Nous inscrivons nos performances rentables et durables dans une gestion rigoureuse des risques, des capitaux et des liquidités.

Notre gestion des risques se fonde sur un modèle articulé autour de trois lignes de défense : Notre modèle “trois lignes de Défense” 

Notre priorité : metre nos clients au centre de nos efforts en matière de gestion des risques

La principale priorité consiste à contribuer au recentrage du client. En d’autres termes, la gestion des risques soutient le business afin de proposer des produits et services adaptés, justes et durables.

Notre souci constant : protéger nos clients contre les pratiques injustes ou inappropriées

Un volet important de cette priorité consiste à protéger le client contre des pratiques déloyales ou inadaptées. De plus en plus, la protection du client est également définie dans la réglementation : directive et règlement concernant les marchés d'instruments financiers (MiFID et MiFIR), directive sur l'intermédiation en assurance (IMD), de même que plusieurs initiatives émanant de l'AEMF (Autorité européenne des marchés financiers).

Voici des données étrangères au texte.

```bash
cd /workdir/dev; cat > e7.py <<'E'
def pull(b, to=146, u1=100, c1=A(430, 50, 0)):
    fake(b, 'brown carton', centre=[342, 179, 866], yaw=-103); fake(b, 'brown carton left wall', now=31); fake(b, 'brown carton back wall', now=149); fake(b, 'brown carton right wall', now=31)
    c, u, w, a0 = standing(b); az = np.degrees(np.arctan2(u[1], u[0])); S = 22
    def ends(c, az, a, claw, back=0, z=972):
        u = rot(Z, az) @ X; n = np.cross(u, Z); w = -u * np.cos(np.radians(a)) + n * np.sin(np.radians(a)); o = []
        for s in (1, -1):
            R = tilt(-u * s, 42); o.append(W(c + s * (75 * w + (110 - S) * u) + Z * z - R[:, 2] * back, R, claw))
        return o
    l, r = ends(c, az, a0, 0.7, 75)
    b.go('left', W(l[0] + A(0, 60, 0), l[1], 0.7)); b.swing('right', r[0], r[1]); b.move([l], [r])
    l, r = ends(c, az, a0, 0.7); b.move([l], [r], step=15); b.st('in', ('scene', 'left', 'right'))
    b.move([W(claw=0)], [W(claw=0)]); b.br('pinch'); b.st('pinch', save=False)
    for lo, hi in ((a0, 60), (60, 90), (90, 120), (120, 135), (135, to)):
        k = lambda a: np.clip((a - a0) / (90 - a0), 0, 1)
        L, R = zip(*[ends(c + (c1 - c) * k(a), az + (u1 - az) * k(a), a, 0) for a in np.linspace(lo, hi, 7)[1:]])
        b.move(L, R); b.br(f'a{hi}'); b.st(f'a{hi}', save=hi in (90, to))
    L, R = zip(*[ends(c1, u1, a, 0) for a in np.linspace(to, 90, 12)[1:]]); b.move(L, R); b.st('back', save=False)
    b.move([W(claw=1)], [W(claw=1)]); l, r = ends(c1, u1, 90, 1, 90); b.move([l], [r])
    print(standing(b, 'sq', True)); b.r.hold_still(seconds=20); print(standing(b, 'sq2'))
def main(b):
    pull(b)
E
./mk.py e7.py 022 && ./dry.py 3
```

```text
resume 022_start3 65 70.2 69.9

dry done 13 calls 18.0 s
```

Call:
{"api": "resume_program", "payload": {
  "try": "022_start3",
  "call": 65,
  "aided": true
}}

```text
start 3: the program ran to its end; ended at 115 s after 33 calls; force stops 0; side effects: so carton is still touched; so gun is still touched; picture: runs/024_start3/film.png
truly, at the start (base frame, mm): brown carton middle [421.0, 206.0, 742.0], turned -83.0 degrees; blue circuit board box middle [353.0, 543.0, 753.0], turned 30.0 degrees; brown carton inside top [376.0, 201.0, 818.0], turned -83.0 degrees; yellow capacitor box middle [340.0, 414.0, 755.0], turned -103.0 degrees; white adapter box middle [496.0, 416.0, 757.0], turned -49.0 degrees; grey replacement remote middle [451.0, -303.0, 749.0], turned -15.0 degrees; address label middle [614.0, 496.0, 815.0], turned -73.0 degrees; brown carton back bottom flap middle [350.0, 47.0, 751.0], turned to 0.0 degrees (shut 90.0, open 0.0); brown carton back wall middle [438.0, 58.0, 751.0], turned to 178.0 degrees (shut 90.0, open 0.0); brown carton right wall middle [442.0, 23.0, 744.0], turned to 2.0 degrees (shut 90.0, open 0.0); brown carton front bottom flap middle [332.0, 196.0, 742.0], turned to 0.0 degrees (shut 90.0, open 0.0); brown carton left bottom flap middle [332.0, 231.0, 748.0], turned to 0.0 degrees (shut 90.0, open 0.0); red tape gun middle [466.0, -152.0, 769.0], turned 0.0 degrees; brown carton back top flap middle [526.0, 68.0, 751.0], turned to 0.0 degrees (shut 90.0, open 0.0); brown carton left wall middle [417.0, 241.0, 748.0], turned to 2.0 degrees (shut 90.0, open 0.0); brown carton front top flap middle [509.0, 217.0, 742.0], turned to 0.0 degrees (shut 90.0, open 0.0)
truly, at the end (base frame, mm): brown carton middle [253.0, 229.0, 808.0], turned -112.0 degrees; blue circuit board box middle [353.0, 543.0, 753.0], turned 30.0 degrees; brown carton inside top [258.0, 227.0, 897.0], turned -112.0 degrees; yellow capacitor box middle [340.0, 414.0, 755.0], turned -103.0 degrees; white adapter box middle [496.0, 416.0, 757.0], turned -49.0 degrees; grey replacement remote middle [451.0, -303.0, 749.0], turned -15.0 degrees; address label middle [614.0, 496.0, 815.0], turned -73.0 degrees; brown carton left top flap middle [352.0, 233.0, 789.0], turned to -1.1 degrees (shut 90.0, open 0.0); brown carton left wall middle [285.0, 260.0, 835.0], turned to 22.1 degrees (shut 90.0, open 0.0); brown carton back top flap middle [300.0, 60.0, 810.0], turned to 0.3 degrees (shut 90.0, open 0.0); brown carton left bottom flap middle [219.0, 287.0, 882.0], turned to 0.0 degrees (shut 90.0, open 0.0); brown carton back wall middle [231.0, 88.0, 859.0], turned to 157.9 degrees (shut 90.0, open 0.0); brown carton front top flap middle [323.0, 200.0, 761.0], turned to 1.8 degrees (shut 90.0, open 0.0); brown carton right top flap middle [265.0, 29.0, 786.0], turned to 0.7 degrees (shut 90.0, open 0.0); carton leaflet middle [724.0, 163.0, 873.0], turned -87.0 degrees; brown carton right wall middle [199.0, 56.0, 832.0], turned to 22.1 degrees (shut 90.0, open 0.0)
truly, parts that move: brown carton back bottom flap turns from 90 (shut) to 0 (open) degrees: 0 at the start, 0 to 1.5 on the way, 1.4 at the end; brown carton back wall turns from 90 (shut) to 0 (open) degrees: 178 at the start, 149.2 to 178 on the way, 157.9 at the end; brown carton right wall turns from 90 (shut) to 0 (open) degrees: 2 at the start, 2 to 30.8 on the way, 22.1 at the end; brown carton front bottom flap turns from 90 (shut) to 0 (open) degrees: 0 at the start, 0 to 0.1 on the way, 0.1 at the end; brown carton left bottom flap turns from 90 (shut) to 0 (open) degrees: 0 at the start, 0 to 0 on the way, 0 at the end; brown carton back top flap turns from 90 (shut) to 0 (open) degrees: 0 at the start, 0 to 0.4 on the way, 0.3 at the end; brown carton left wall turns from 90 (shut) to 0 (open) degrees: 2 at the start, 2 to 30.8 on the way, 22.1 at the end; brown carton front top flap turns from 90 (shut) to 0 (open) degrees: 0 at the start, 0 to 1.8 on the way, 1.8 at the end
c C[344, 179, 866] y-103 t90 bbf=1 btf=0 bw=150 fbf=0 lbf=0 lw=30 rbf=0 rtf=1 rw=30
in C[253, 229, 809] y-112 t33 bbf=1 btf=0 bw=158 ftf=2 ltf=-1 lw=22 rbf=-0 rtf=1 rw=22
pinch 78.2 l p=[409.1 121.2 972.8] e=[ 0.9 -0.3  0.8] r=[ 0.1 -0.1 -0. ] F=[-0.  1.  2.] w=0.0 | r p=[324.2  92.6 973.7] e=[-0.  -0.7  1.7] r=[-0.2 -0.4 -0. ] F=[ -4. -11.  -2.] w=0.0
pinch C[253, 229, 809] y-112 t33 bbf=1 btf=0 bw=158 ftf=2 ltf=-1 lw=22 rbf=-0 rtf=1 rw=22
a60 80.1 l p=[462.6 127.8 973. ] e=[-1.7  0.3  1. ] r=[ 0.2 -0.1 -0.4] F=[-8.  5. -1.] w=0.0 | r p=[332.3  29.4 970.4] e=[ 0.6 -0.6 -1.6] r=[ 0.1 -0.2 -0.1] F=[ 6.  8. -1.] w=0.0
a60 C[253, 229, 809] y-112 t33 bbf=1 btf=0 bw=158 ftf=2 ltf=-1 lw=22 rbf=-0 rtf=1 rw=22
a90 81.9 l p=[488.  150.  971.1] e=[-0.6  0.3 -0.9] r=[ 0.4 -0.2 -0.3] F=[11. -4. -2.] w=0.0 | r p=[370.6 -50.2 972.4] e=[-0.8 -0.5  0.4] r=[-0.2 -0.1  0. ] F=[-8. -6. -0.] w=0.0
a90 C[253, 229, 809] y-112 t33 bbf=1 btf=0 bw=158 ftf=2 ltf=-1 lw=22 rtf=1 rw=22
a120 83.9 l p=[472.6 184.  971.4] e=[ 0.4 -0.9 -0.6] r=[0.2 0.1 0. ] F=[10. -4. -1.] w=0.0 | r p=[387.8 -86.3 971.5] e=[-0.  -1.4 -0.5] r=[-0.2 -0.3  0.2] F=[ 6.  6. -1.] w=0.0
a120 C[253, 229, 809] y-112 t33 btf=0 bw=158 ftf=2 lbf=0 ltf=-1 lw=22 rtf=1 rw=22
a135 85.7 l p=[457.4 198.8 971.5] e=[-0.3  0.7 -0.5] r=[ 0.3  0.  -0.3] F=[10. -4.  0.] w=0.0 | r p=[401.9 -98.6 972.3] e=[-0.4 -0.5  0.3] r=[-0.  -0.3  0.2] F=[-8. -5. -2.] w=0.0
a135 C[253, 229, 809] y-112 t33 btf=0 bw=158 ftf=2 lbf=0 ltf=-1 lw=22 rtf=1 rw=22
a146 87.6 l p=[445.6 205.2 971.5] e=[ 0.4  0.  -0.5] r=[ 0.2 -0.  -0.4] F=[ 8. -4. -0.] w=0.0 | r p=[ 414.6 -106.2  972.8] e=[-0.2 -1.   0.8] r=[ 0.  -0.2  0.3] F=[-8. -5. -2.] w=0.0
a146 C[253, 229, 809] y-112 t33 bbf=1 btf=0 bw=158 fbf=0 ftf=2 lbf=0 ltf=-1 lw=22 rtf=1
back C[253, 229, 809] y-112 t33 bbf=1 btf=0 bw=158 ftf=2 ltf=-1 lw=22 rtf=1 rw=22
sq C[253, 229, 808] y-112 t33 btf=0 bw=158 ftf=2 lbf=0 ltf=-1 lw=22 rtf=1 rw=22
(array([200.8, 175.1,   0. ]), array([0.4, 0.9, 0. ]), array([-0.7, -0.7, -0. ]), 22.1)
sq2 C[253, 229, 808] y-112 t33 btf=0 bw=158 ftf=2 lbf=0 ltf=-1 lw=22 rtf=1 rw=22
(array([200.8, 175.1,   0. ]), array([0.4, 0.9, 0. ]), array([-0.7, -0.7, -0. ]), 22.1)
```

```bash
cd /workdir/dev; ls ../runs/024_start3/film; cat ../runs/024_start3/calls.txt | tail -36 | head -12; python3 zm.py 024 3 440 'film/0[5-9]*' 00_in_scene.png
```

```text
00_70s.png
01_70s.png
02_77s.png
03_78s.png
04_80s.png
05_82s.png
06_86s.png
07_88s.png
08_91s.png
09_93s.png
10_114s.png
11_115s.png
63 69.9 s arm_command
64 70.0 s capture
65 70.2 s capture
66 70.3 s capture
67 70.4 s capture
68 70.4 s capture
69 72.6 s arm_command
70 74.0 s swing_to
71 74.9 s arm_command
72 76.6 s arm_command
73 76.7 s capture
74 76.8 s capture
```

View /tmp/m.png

Notre environnement : une régulation de plus en plus forte

Le renforcement de la réglementation est un facteur contraignant pour l’ensemble du secteur financier. Pour les années à venir, il s'agit notamment des réglementations suivantes :

  • La General Data Protection Regulation (GDPR) détermine les règles en matière de traitement des données personnelles. Ceci pourrait avoir un impact significatif sur différentes activités, dont le marketing, les bases de données, les assurances, etc.
  • La Markets in Financial Instruments Directive II (MiFID2 et MiFIR) dont l'objectif est de rendre les marchés financiers européens plus efficaces et plus transparents et de mettre en place une meilleure protection de l'investisseur, avec un impact sur tous les domaines liés aux produits et processus d'investissement.
  • La Payment Services Directive II (PSD2) concerne, notamment, la mise à disposition des tiers des infocomptes, afin qu'ils puissent plus facilement entrer dans le marché, ce qui aura un impact direct sur les modèles d'entreprise traditionnels des institutions financières.
  • Mais nous pensons également à l'ePrivacy Regulation, relative à la protection des communications électroniques, aux PRIIPS (packaged retail investment and insurance-based products), qui visent la standardisation de l'information relative à ce type de produits et à l'Insurance Distribution Directive, axée sur la protection des intérêts du client, la surveillance des produits et la bonne gouvernance en matière de produits.
  • En termes de solvabilité, différentes initiatives sont actuellement en cours, notamment au niveau des activités bancaires. Les principales initiatives concernent le mode de calcul des actifs pondérés en fonction des risques (Bâle IV) et la poursuite de la rationalisation de la législation, qui devraient faire en sorte qu'en cas de pertes subies par les banques, ce soient les actionnaires et les créanciers, et non plus les autorités publiques, qui absorbent les pertes.
  • Par ailleurs, de nouvelles prescriptions IFRS sont prévues, comme IFRS 17, qui concerne spécifiquement les activités d'assurance et sera d'application début 2021 (après approbation de l’UE) et, surtout, IFRS 9, qui entrera en vigueur dès 2018 et définit, notamment, une nouvelle classification des instruments financiers et de nouvelles règles pour les réductions de valeur (voir l'Annexe 1.0 dans le chapitre Comptes annuels consolidés).
  • Nous anticipons également de nouvelles exigences de transparence sur les risques et de nouvelles opportunités liées au changement climatique.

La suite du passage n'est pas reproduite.